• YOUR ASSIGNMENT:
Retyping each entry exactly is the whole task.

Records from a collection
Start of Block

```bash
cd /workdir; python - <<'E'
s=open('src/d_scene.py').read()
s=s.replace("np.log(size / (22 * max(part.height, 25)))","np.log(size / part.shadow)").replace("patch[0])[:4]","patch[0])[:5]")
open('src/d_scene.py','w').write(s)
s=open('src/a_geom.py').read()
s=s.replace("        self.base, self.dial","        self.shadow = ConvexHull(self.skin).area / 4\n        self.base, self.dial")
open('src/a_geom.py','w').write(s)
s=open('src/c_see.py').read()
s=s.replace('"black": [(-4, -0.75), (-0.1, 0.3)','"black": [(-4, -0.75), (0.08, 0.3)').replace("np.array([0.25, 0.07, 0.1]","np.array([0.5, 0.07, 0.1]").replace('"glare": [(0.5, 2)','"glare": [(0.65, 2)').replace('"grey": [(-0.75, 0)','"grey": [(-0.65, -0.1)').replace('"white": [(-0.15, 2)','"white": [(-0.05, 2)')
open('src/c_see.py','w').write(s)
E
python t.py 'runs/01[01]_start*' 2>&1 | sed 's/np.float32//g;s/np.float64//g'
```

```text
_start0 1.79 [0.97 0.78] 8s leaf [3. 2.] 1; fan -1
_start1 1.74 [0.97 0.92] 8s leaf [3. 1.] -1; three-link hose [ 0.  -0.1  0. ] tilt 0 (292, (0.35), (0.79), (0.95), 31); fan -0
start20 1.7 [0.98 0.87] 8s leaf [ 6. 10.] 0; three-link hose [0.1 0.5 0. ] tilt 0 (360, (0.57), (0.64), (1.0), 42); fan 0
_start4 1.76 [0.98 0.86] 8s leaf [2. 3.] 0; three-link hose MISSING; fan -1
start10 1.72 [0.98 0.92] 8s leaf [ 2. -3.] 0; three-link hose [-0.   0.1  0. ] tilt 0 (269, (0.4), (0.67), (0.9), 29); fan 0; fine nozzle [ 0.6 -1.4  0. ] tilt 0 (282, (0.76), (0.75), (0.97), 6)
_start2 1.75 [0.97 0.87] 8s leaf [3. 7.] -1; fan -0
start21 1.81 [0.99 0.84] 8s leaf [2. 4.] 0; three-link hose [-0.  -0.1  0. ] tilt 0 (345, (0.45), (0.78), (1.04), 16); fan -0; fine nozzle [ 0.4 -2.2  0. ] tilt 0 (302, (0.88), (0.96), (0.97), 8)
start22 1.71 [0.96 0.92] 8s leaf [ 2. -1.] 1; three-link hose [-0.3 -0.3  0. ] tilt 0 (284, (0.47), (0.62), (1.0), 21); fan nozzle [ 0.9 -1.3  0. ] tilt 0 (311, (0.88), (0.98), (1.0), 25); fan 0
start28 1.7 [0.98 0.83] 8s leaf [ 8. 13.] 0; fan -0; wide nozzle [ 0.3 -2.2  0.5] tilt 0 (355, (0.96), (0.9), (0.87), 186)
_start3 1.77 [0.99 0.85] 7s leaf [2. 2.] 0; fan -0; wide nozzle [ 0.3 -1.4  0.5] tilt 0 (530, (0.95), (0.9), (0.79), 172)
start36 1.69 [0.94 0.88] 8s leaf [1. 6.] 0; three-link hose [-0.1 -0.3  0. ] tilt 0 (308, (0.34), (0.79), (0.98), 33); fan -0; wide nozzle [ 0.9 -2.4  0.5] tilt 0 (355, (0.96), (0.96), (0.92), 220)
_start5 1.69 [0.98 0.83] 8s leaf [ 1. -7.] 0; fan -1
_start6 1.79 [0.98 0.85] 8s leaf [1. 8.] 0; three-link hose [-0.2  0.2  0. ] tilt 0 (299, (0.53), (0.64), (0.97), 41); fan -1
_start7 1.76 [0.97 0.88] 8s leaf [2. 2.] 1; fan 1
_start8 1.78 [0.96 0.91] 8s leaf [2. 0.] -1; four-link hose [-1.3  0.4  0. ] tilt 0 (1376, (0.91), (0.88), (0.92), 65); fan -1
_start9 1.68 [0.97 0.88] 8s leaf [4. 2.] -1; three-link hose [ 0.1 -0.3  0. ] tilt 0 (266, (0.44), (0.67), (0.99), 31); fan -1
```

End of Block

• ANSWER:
```bash
cd /workdir; python - <<'E'
s=open('src/d_scene.py').read()
s=s.replace("np.log(size / (22 * max(part.height, 25)))","np.log(size / part.shadow)").replace("patch[0])[:4]","patch[0])[:5]")
open('src/d_scene.py','w').write(s)
s=open('src/a_geom.py').read()
s=s.replace("        self.base, self.dial","        self.shadow = ConvexHull(self.skin).area / 4\n        self.base, self.dial")
open('src/a_geom.py','w').write(s)
s=open('src/c_see.py').read()
s=s.replace('"black": [(-4, -0.75), (-0.1, 0.3)','"black": [(-4, -0.75), (0.08, 0.3)').replace("np.array([0.25, 0.07, 0.1]","np.array([0.5, 0.07, 0.1]").replace('"glare": [(0.5, 2)','"glare": [(0.65, 2)').replace('"grey": [(-0.75, 0)','"grey": [(-0.65, -0.1)').replace('"white": [(-0.15, 2)','"white": [(-0.05, 2)')
open('src/c_see.py','w').write(s)
E
python t.py 'runs/01[01]_start*' 2>&1 | sed 's/np.float32//g;s/np.float64//g'
```

```text
_start0 1.79 [0.97 0.78] 8s leaf [3. 2.] 1; fan -1
_start1 1.74 [0.97 0.92] 8s leaf [3. 1.] -1; three-link hose [ 0.  -0.1  0. ] tilt 0 (292, (0.35), (0.79), (0.95), 31); fan -0
start20 1.7 [0.98 0.87] 8s leaf [ 6. 10.] 0; three-link hose [0.1 0.5 0. ] tilt 0 (360, (0.57), (0.64), (1.0), 42); fan 0
_start4 1.76 [0.98 0.86] 8s leaf [2. 3.] 0; three-link hose MISSING; fan -1
start10 1.72 [0.98 0.92] 8s leaf [ 2. -3.] 0; three-link hose [-0.   0.1  0. ] tilt 0 (269, (0.4), (0.67), (0.9), 29); fan 0; fine nozzle [ 0.6 -1.4  0. ] tilt 0 (282, (0.76), (0.75), (0.97), 6)
_start2 1.75 [0.97 0.87] 8s leaf [3. 7.] -1; fan -0
start21 1.81 [0.99 0.84] 8s leaf [2. 4.] 0; three-link hose [-0.  -0.1  0. ] tilt 0 (345, (0.45), (0.78), (1.04), 16); fan -0; fine nozzle [ 0.4 -2.2  0. ] tilt 0 (302, (0.88), (0.96), (0.97), 8)
start22 1.71 [0.96 0.92] 8s leaf [ 2. -1.] 1; three-link hose [-0.3 -0.3  0. ] tilt 0 (284, (0.47), (0.62), (1.0), 21); fan nozzle [ 0.9 -1.3  0. ] tilt 0 (311, (0.88), (0.98), (1.0), 25); fan 0
start28 1.7 [0.98 0.83] 8s leaf [ 8. 13.] 0; fan -0; wide nozzle [ 0.3 -2.2  0.5] tilt 0 (355, (0.96), (0.9), (0.87), 186)
_start3 1.77 [0.99 0.85] 7s leaf [2. 2.] 0; fan -0; wide nozzle [ 0.3 -1.4  0.5] tilt 0 (530, (0.95), (0.9), (0.79), 172)
start36 1.69 [0.94 0.88] 8s leaf [1. 6.] 0; three-link hose [-0.1 -0.3  0. ] tilt 0 (308, (0.34), (0.79), (0.98), 33); fan -0; wide nozzle [ 0.9 -2.4  0.5] tilt 0 (355, (0.96), (0.96), (0.92), 220)
_start5 1.69 [0.98 0.83] 8s leaf [ 1. -7.] 0; fan -1
_start6 1.79 [0.98 0.85] 8s leaf [1. 8.] 0; three-link hose [-0.2  0.2  0. ] tilt 0 (299, (0.53), (0.64), (0.97), 41); fan -1
_start7 1.76 [0.97 0.88] 8s leaf [2. 2.] 1; fan 1
_start8 1.78 [0.96 0.91] 8s leaf [2. 0.] -1; four-link hose [-1.3  0.4  0. ] tilt 0 (1376, (0.91), (0.88), (0.92), 65); fan -1
_start9 1.68 [0.97 0.88] 8s leaf [4. 2.] -1; three-link hose [ 0.1 -0.3  0. ] tilt 0 (266, (0.44), (0.67), (0.99), 31); fan -1
```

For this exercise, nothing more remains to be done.